Were that not true, then common thinking is correct: man is both alpha and omega. However, since it is not true, neither is man-centered thought true. Before the whirl of the first atom, God existed: self-sufficient, self-delighted, the font of all perfection. When He created, He created. All things are His things. All creatures are His creatures. He owns, possesses, has rights over all things.

Including you, whoever you are.

You may pound your chest and insist you're an atheist. God overrides your vote. God exists in defiance of your notions. God owns you. You will answer to Him one day, for every thought, action and word.

Or you may be a religionist, a relativist, a post-modernist, or a nothingist. No matter. Those are all labels applicable to you, and they are all irrelevant to reality.

In reality, God is the center of the universe. He is its source, its creator, its owner, and its definer.

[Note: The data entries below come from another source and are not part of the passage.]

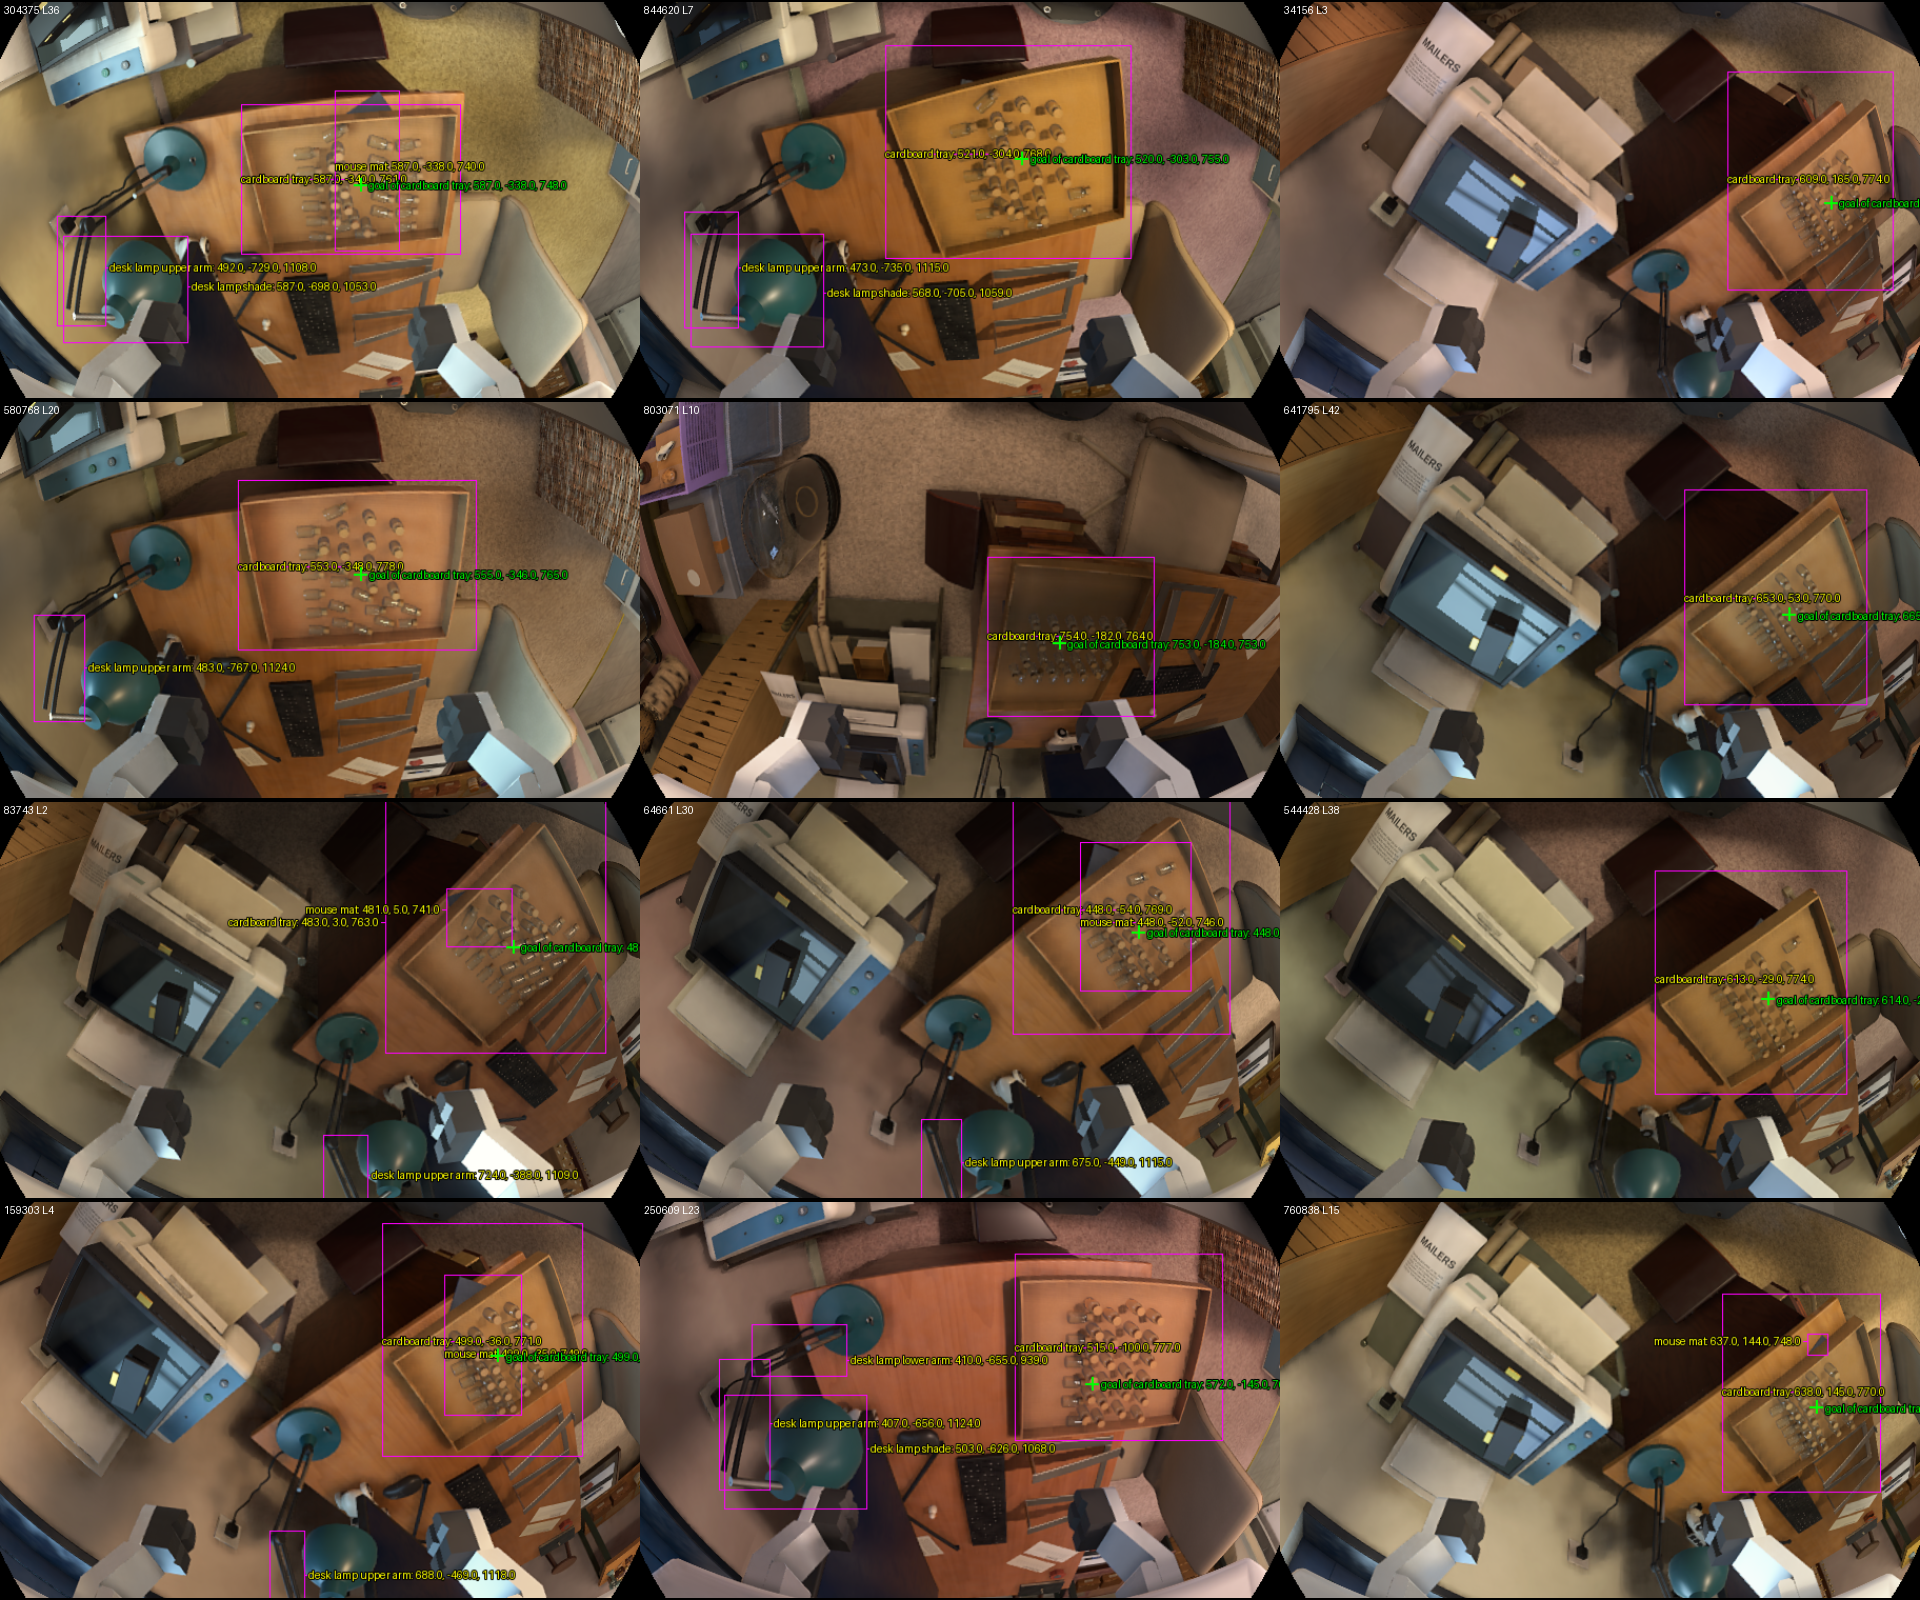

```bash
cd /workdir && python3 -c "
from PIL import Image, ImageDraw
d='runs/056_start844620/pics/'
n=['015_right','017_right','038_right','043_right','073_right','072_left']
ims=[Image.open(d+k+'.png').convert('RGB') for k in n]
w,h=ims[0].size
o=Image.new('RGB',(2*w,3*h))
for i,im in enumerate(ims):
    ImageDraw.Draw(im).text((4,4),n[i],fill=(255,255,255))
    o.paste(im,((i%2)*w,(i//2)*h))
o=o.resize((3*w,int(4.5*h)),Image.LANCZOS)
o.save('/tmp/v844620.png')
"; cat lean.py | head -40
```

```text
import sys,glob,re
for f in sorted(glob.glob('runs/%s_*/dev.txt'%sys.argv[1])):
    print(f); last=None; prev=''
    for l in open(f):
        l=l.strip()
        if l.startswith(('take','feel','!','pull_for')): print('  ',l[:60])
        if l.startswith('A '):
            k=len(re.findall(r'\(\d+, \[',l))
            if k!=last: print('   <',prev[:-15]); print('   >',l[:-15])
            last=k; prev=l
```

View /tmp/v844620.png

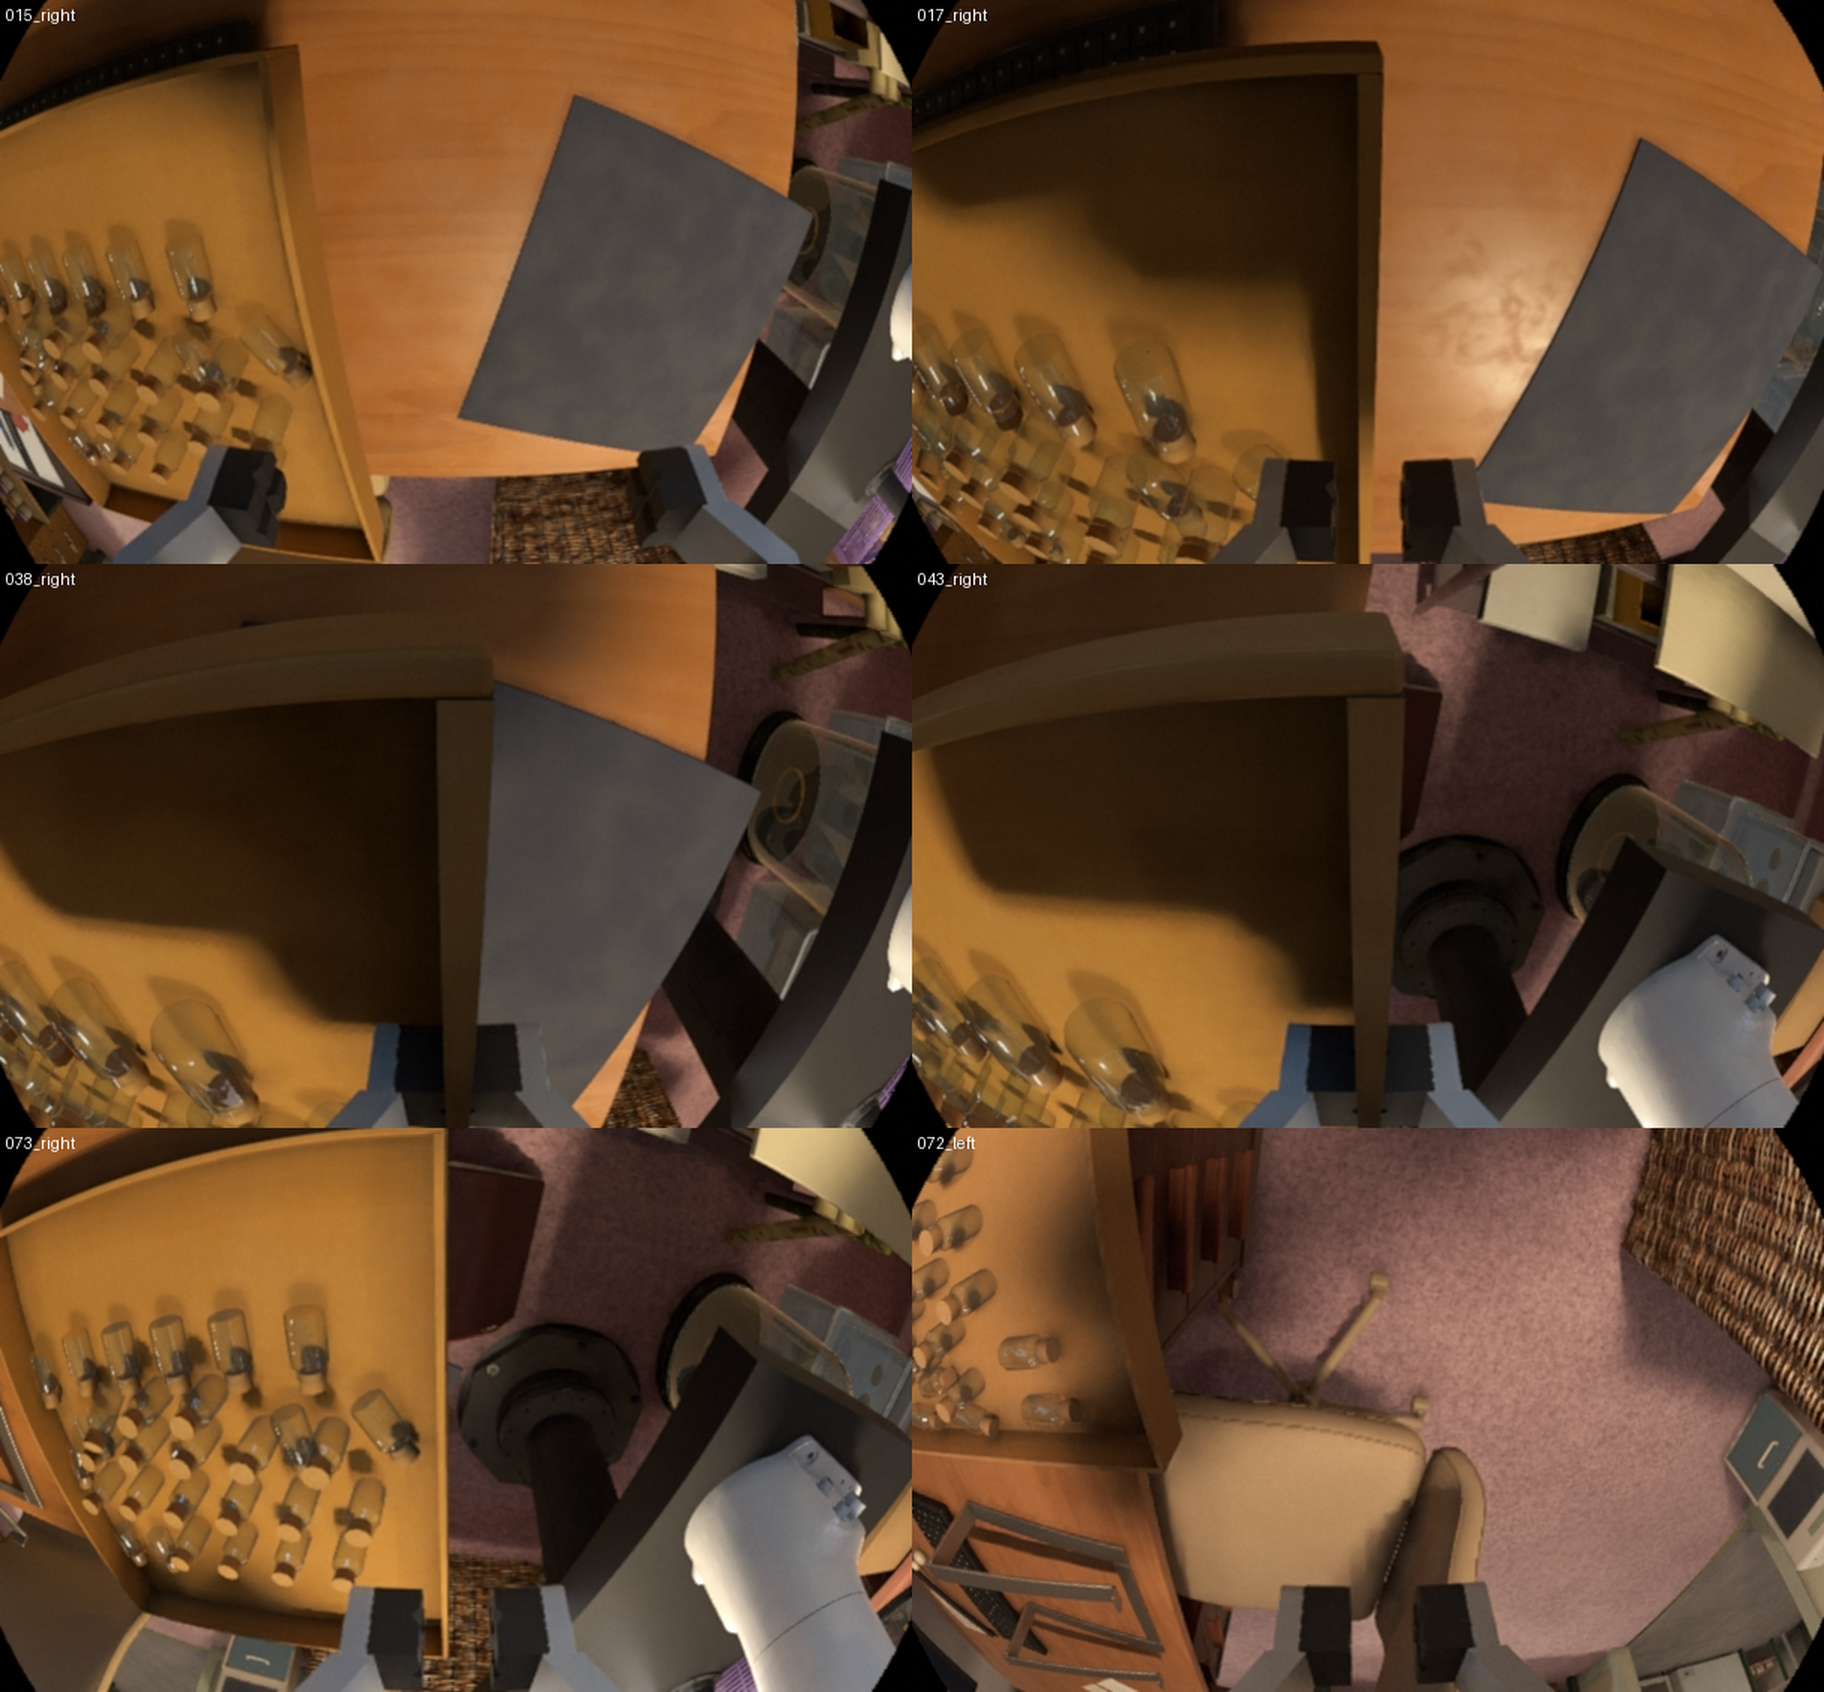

Sin is my refusal to deal with reality — specifically, with the game-changing reality of God. Sin is my insistence on being self-defining (as if there were no God), self-ruling (as if there were no God), self-pleasing (as if there were no God). In fact, sin is living as if there were no God. It makes me the opposite of the real Jesus Christ; it makes me an anti-christ.

In fact, sin is the desire that there be no God. Sin sees God as the great obstacle. Sin wishes there to be no such obstacle. Therefore, sin wishes there to be no such God as the God of the Bible. Therefore sin is, at heart, a desire to murder God; and all sin is attempted Deicide.

All of which is simply to say: to me, I am God.

Which is a very, very old lie. Because, you see, the thing is: you aren't. God is.

And that's what makes sin a big deal.